Statement 1: \(2^{a-b} > 16\) can be rewritten as \(2^{a-b} > 2^4\). This means a-b must be > 4 in order to be true. Therefore a > 4 + b. However if B is negative, e.g. -10 and a is 3, the statement 1 is still true but it changes the answer to the question. Statement 1 = Insufficient.

Statement 2 Shows us that a-b<b and a+b<b because of the absolute values. Change the latter and you arrive at a<0. All this on it's own doesn't help. Insufficient.

The key to getting comfortable with Absolute Value questions is:

1. Understanding what Absolute Value means in the first place. We should not try to solve questions just by applying formulae without understanding why we are doing what we are doing. For example, in an expression |something| < c, why do we FLIP the sign of inequality and put a - sign before c when the 'something' is negative? You should feel confident about the logic behind this.

2. When you practice Absolute Value questions, do them step-by-step. DO NOT try to skip steps or do calculations in the air. This leads to mistakes that could have been easily avoided if we were writing each step down. Keeping this in mind, would you want to give the red part in your solution another try?

C statement 1, depending on whether a is positive or negative statement 2, tell us that a is negative so both together are sufficient.

one correction katzzzz, if statement 2, tells you that a is negative ; then a > |b| should be sufficient ? absolute value of any |xyz| is non-negative (can be 0 or >0 )

BTW, there is one more piece of information in stmt 2 (not much useful in this context , maybe) but good to know

\(|a–b|<b\) it tells us that b is non negative \(b > |absolute|\)
_________________

a-b > 4 a >b+4 clearly not sufficient as we can have (a,b) pair as i) (-2,-6) and ii) (5,1) in i) a > |b| = no ; ii) a > |b| = yes

Stmt (2) \(|a – b| < b\)

two cases : when (a – b) > 0 ; |a – b| = (a - b) when (a – b) < 0 ; ; |a – b| = -(a - b)

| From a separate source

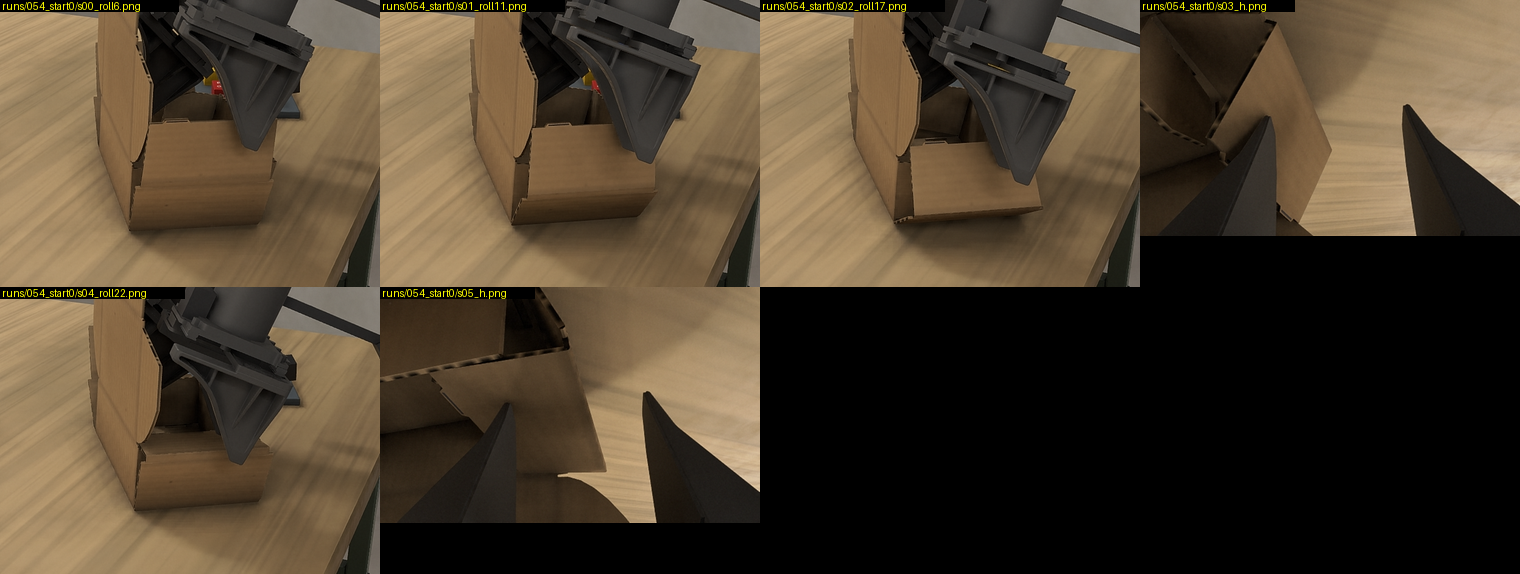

case 1 : (a - b) < b a < 2b

case 2 : -(a - b) < b -a < 0 a < 0 (bit confused here , not sure if we multiply both sides with -1, should the sign flip ? ) but anyways with case 1, 2 we get two different solutions , case 1 ( say a=3, b=2 ; a < 2b true & a > |b| No ) not sufficient

Note that b is non-negative as b > |some absolute value|

combining both 1 & 2

a >b+4 ; b>=0 (note i am just using part of info from Stmt 2)

as b is positive , a is going to be positive too , so a > b+4 ; implies a > b sufficient

Im having troubles with absolute value, im never sure if I considered all the options. Let me try:

Statement 1: \(2^{a-b} > 16\) can be rewritten as \(2^{a-b} > 2^4\). This means a-b must be > 4 in order to be true. Therefore a > 4 + b. However if B is negative, e.g. -10 and a is 3, the statement 1 is still true but it changes the answer to the question. Statement 1 = Insufficient.

Statement 2 Shows us that a-b<b and a+b<b because of the absolute values. Change the latter and you arrive at a<0. All this on it's own doesn't help. Insufficient.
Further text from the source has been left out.